What is Interline?
An LTL shipment is “interlined” when the original carrier in charge of transit uses the services of another carrier to successfully deliver the freight.
This can be one of three parts of a freight’s journey: pickup, transit, or delivery. To interline freight is to have an agreement between two or more freight companies, and while multiple carriers may have hands on the freight, the original carrier will always be responsible for total freight charges to the customer.
Why Do It?
Carriers use this option to fill in gaps in their coverage maps. Though this often applies to smaller, regional carriers, that doesn’t mean that large national carriers don’t interline freight.
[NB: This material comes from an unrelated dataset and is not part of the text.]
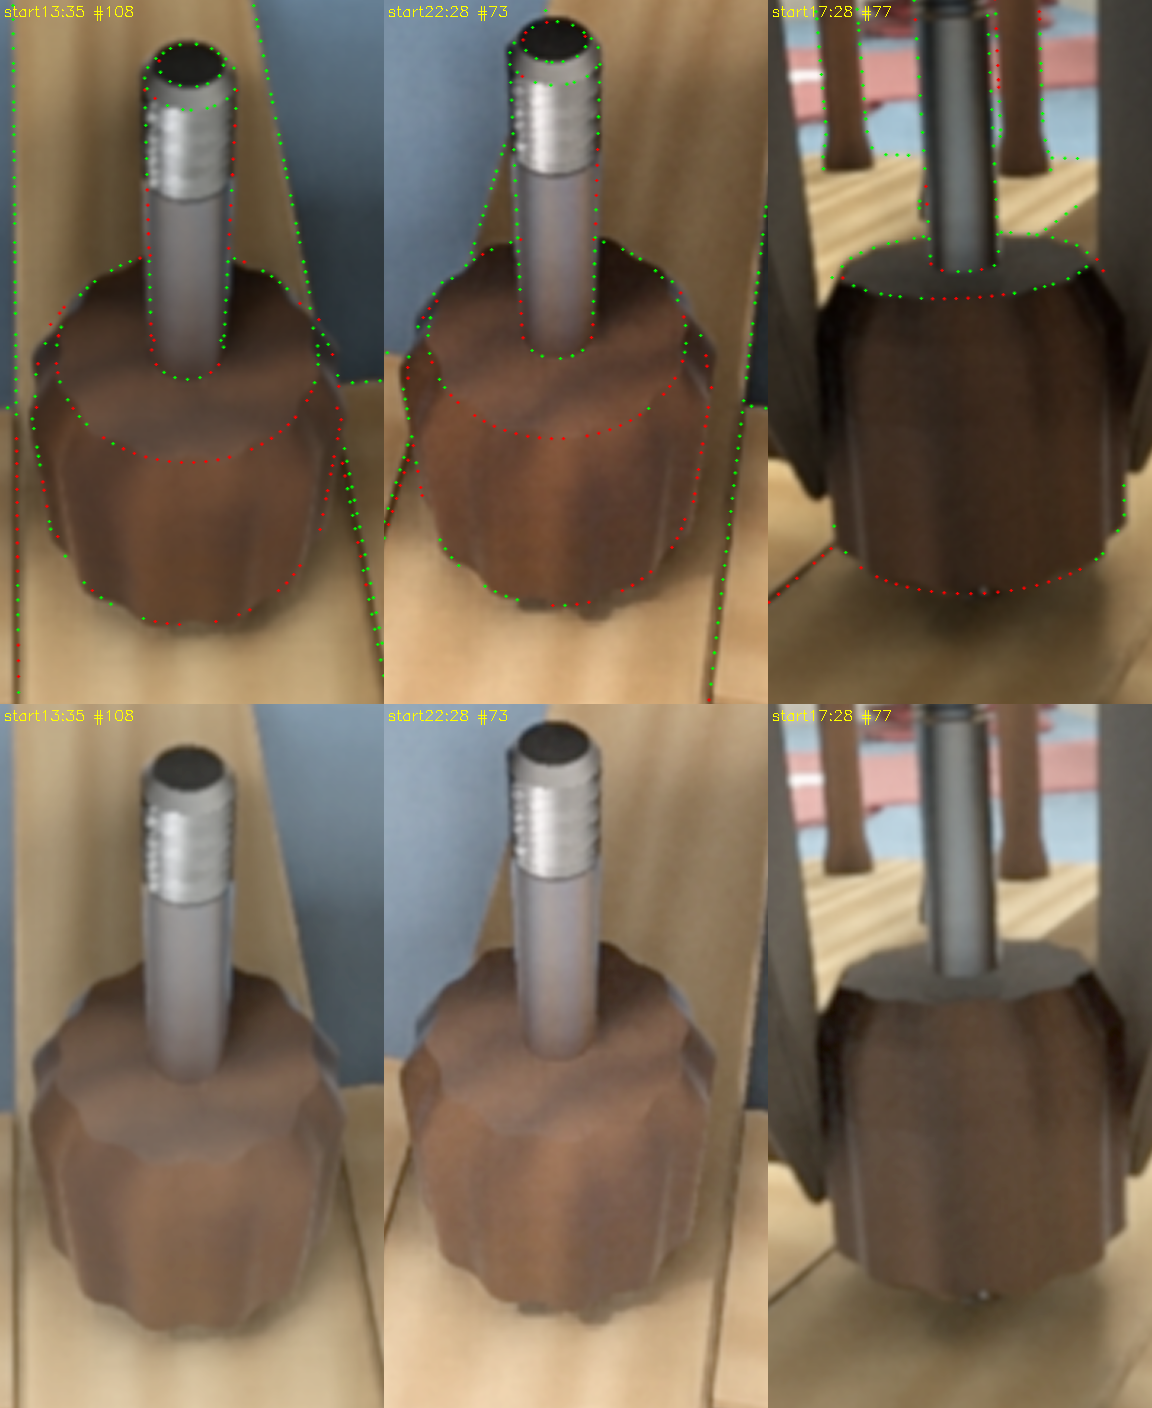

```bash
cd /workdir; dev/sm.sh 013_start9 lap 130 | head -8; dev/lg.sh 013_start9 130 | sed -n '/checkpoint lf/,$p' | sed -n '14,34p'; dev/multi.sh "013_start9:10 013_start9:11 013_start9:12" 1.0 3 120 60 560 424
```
In fact, Roadrunner freight rates are all determined by these carriers! Essentially, the function of interlining freight is an altruistic process for the LTL shipping conglomerate as a whole. By using competitors trucks and lanes, the freight carriers are putting their customers first.
Another reason carriers interline is to save costs. Whether it be fuel, trucks, drivers, or time, cost savings for the carriers means they can pass these savings along to you, the customer.
Interline freight can sometimes take a bit longer in transit than a straight shot, but this is not always the case. It just depends on the carrier and the shipping lane. Either way, the process of interlining LTL freight is a common practice with considerable positive consequences to the industry.
The process of interlining freight is a common practice among many LTL carriers, so don’t be worried if your freight has been interlined. Most of the time, carrier discretion determines the various partners, but you can ask your freight broker if a shipment lane is direct or indirect for a chosen freight carrier. A direct line means one carrier will complete both the pickup and delivery of the freight, with no other carriers taking part in the shipment process.
An indirect lane means that freight will be interlined. Freight that has been interlined can often be identified by multiple pro numbers, though most of the time the carrier in charge of invoicing and billing will have one master pro number for the customer or broker to reference during the freight tracking process.